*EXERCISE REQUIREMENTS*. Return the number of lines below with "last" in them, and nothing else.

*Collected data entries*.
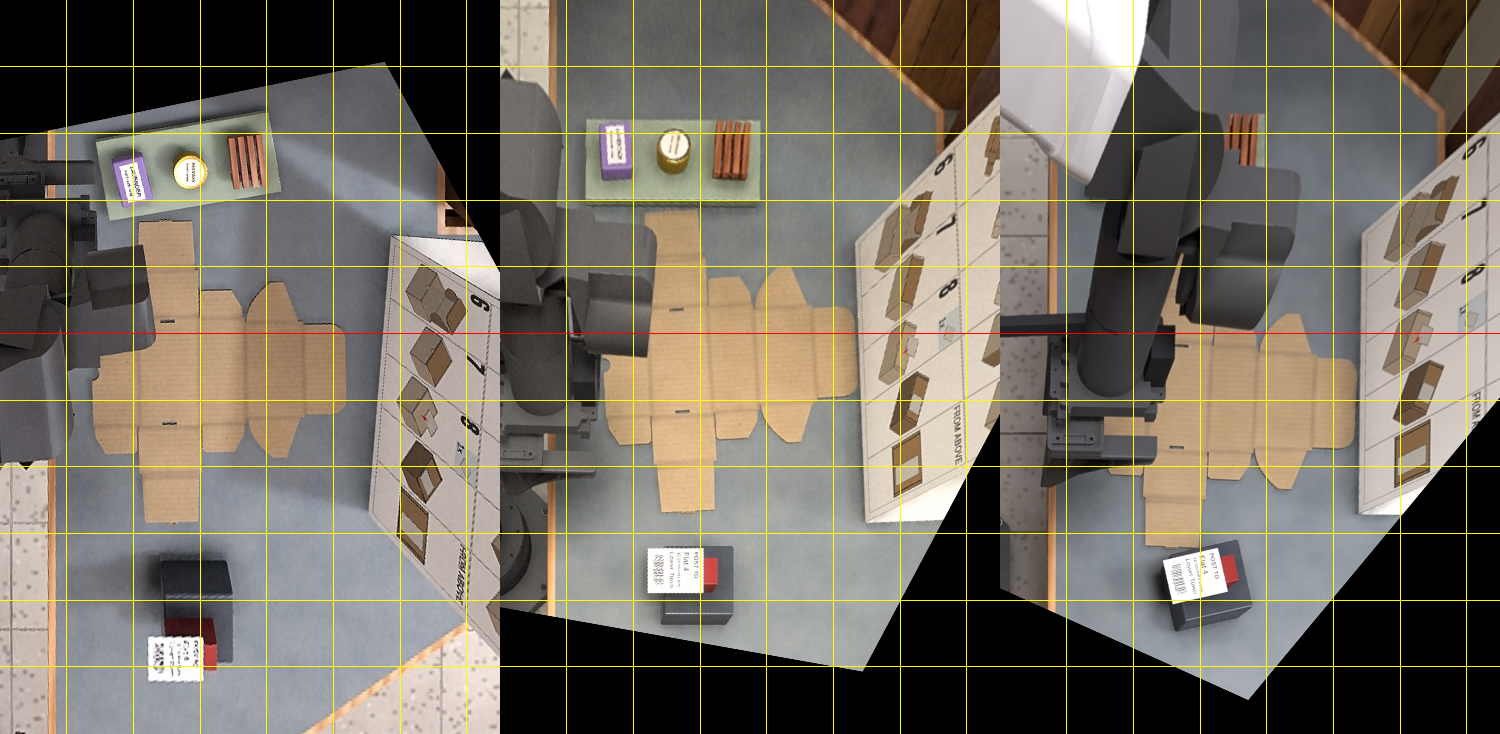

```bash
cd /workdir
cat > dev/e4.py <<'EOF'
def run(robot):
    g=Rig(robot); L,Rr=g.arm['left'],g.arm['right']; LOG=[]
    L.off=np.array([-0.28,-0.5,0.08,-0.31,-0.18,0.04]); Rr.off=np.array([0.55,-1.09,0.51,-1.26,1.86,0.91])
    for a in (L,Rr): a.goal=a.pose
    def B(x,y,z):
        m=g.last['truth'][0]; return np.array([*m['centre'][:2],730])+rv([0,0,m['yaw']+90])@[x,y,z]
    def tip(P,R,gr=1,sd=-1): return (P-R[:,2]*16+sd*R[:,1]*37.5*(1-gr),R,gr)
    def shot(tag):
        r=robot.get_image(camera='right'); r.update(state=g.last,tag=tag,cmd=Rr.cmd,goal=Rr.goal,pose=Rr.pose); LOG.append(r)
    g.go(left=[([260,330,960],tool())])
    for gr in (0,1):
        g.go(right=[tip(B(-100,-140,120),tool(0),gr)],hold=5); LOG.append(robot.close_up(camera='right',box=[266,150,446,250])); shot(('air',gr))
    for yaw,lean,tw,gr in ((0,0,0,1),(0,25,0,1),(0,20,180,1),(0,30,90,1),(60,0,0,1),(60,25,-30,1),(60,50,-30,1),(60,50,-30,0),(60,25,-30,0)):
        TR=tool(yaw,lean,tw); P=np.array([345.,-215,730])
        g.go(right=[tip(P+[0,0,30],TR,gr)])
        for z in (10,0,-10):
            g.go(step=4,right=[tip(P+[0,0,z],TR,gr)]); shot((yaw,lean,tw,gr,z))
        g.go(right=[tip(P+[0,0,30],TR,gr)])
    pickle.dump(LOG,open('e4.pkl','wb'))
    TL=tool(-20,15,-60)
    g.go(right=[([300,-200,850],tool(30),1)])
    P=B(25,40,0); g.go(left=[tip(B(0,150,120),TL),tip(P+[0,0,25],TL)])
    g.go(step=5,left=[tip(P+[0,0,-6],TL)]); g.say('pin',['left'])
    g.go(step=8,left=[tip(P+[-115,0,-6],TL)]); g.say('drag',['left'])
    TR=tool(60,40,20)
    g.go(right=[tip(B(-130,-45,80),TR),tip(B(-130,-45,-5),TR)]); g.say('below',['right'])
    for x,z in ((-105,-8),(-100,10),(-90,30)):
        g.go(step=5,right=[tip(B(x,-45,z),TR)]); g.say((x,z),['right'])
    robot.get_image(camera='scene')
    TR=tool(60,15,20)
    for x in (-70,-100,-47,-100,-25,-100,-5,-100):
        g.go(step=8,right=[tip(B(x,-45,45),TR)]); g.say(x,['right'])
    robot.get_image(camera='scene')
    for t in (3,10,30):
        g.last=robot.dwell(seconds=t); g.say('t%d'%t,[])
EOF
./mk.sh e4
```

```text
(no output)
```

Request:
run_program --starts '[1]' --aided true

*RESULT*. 3